Figure 1. How thin-film transistors are placed in the LCD array.
Electrodes across LC material
Understanding pixel defects
Active-matrix TFT-LCDs require at least one transistor to be created at each subpixel on the panel. This makes the average AMLCD an enormously complex device. For example, producing one of today’s high-resolution WUXGA displays. with a 1920 x 1200 pixel native format requires embedding nearly seven million transistors in the screen (1920 x 1200 x 3 = 6.91 million). This is more than double the number of transistors found in the original Intel® Pentium® processor.
How pixel defects occur
Damage to any one of the millions of transistors within the LCD panel may leave a sub-pixel permanently on or off, creating a tiny dark spot or bright spot on the display.
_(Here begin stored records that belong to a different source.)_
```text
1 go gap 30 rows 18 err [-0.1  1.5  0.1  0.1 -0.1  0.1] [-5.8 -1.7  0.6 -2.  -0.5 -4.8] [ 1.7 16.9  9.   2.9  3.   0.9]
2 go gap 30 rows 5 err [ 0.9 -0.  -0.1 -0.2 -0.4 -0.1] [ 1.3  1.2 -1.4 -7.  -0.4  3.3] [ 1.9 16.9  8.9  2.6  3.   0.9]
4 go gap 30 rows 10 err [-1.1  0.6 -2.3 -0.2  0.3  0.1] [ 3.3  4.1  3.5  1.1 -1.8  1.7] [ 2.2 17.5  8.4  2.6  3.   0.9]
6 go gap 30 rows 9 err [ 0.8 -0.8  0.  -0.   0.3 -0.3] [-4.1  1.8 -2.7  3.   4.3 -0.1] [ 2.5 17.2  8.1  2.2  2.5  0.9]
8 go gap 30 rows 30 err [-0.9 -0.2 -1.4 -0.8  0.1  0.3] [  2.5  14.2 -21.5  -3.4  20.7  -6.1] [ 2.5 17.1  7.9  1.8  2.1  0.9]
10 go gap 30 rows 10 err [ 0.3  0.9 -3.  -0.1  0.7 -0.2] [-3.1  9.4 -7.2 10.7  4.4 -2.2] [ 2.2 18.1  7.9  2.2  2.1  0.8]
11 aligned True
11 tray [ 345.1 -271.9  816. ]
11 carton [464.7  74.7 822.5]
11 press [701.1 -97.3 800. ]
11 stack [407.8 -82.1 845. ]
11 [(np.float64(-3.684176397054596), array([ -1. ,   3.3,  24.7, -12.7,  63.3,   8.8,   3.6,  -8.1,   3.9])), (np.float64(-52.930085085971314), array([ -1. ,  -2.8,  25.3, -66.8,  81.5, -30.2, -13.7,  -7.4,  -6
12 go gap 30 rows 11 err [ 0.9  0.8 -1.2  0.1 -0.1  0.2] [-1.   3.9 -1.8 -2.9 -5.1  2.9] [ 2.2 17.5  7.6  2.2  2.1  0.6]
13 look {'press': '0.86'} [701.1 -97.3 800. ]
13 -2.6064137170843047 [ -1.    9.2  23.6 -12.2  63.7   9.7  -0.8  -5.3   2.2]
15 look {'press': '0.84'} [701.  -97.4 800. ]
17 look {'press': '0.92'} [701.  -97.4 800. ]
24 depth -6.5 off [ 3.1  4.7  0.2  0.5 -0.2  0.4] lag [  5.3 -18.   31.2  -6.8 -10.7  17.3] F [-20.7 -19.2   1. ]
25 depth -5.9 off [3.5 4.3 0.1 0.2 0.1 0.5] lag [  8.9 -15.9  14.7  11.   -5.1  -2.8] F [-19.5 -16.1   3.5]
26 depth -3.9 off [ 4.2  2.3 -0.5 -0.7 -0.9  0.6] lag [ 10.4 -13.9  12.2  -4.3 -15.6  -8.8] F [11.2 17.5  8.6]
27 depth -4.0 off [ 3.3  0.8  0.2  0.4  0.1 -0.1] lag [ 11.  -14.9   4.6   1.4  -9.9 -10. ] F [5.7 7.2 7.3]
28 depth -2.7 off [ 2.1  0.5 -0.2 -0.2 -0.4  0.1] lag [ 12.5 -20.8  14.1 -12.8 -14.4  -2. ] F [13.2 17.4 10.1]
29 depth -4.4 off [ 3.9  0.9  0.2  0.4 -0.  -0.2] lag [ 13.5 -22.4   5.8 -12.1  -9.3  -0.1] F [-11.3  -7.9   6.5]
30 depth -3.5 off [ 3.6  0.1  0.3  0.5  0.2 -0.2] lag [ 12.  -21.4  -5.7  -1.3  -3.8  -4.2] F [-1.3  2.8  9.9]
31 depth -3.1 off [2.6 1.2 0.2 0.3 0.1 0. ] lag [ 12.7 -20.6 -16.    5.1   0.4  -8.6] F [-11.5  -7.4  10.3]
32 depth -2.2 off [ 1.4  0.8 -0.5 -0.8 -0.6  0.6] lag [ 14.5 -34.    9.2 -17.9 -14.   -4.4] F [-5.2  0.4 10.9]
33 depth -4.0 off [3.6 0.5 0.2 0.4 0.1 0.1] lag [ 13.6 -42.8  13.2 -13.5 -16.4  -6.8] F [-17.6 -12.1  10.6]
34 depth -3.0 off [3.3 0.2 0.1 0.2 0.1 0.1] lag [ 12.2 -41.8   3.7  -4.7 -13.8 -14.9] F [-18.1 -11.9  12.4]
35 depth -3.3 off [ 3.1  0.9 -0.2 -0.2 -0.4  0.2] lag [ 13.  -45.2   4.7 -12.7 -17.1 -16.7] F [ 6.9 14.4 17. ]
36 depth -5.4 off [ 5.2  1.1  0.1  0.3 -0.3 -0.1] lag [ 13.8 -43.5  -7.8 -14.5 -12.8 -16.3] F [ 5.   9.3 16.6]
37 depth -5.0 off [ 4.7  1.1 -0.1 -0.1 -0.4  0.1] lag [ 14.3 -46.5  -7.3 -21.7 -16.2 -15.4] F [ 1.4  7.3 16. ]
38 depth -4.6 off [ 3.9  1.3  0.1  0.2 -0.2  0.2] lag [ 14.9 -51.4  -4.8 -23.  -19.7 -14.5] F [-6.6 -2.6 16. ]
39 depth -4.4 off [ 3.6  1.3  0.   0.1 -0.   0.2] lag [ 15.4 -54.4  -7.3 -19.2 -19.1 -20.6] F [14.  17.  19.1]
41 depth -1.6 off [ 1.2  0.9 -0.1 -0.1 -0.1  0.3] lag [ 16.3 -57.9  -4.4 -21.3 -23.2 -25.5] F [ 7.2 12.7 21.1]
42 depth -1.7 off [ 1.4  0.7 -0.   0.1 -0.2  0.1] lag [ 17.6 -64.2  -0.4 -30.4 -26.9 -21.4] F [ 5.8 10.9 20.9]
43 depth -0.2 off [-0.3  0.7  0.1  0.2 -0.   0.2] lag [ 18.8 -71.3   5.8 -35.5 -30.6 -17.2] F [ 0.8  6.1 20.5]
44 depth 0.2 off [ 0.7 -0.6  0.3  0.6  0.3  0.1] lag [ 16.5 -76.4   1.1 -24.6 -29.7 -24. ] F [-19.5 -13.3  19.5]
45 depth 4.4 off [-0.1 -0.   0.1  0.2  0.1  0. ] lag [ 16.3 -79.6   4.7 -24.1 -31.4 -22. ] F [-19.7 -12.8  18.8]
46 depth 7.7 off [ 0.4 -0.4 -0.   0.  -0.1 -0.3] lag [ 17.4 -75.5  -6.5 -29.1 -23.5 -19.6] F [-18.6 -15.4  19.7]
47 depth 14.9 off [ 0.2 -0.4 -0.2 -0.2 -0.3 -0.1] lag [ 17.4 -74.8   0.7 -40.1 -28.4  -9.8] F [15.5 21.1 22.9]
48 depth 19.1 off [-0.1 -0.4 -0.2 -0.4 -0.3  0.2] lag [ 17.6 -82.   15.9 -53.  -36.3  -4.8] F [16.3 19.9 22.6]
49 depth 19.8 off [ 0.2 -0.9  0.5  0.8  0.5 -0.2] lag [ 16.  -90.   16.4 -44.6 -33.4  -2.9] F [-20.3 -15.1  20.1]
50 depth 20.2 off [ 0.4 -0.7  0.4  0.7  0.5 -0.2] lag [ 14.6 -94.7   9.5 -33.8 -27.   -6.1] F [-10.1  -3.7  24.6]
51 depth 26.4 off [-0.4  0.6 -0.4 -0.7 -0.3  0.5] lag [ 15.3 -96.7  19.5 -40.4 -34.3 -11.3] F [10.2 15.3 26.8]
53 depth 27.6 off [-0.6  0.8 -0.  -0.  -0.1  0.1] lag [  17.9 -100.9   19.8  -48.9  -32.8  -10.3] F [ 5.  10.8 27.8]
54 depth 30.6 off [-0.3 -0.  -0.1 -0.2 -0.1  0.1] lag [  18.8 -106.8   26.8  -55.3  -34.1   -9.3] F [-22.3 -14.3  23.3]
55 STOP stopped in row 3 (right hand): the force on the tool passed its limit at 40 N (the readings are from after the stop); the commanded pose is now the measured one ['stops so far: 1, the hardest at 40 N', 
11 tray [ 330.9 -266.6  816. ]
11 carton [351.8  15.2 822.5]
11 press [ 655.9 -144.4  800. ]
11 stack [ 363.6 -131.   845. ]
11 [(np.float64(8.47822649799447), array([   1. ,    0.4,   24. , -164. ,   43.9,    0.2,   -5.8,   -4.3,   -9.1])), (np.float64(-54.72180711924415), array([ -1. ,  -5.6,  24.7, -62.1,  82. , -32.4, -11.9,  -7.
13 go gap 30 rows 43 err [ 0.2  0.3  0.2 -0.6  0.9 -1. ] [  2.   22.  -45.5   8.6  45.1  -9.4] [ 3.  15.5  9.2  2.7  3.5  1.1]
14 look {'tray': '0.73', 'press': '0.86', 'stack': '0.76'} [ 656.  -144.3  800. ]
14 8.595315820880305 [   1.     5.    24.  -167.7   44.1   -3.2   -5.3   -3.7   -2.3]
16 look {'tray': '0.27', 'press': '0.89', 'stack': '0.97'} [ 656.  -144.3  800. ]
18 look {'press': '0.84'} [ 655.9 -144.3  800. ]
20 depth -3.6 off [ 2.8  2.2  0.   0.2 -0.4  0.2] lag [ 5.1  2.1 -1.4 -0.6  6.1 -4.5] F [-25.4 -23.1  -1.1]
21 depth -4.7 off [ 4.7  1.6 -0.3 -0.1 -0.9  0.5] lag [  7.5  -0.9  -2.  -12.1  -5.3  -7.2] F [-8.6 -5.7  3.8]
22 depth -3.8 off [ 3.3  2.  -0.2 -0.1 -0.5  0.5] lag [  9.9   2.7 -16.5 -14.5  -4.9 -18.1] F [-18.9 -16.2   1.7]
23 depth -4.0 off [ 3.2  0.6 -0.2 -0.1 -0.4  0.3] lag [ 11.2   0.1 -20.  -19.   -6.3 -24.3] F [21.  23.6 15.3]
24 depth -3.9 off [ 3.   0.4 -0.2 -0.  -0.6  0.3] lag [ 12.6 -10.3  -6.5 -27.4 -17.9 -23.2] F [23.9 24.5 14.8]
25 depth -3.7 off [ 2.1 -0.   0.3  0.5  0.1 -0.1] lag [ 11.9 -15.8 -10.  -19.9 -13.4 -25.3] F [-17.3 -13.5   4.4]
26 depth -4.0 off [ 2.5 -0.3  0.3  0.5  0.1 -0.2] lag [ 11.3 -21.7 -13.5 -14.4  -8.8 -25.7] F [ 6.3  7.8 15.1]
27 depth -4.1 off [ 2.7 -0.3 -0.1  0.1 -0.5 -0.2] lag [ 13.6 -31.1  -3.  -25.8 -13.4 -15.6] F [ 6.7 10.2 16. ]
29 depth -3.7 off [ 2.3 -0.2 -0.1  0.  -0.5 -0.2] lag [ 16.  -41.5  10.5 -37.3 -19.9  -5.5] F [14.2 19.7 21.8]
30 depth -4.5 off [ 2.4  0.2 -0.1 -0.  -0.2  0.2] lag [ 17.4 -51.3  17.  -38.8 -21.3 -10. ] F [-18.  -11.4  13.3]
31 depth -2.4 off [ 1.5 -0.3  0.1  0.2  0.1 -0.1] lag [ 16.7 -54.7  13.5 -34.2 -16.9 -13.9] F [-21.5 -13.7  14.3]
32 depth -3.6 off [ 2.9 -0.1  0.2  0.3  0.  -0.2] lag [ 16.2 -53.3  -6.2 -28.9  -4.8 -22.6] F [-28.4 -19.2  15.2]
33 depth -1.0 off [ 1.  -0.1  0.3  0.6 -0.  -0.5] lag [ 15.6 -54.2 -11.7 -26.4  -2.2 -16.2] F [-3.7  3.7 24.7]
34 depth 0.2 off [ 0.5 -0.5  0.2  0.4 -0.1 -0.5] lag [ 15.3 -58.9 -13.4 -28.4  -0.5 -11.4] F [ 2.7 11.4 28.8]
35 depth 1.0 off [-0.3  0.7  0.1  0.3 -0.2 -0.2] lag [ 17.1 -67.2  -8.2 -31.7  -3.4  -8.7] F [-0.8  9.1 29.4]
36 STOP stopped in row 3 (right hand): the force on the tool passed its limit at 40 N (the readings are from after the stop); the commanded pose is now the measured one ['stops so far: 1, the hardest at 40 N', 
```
This is fairly common, even for small TFT displays on handheld computers.
Minute specks of dust on the panel, slight errors in the panel processing, and other problems encountered during manufacturing of the TFT array on the glass substrate cause these defects. When we look at the total number of pixels and subpixels on a 1920 x 1200 display, we see that the failure of one sub-pixel out of the 6.91 million is a very low failure rate indeed—only about 14 millionths of one percent (0.000014%). For lower-resolution SXGA displays, a single sub-pixel defect still represents a failure rate of only 25 millionths of one percent.
To look at it another way, having 10 sub-pixel defects on a 1280 x 1024 color panel means that the panel is still 99.9999% defect free!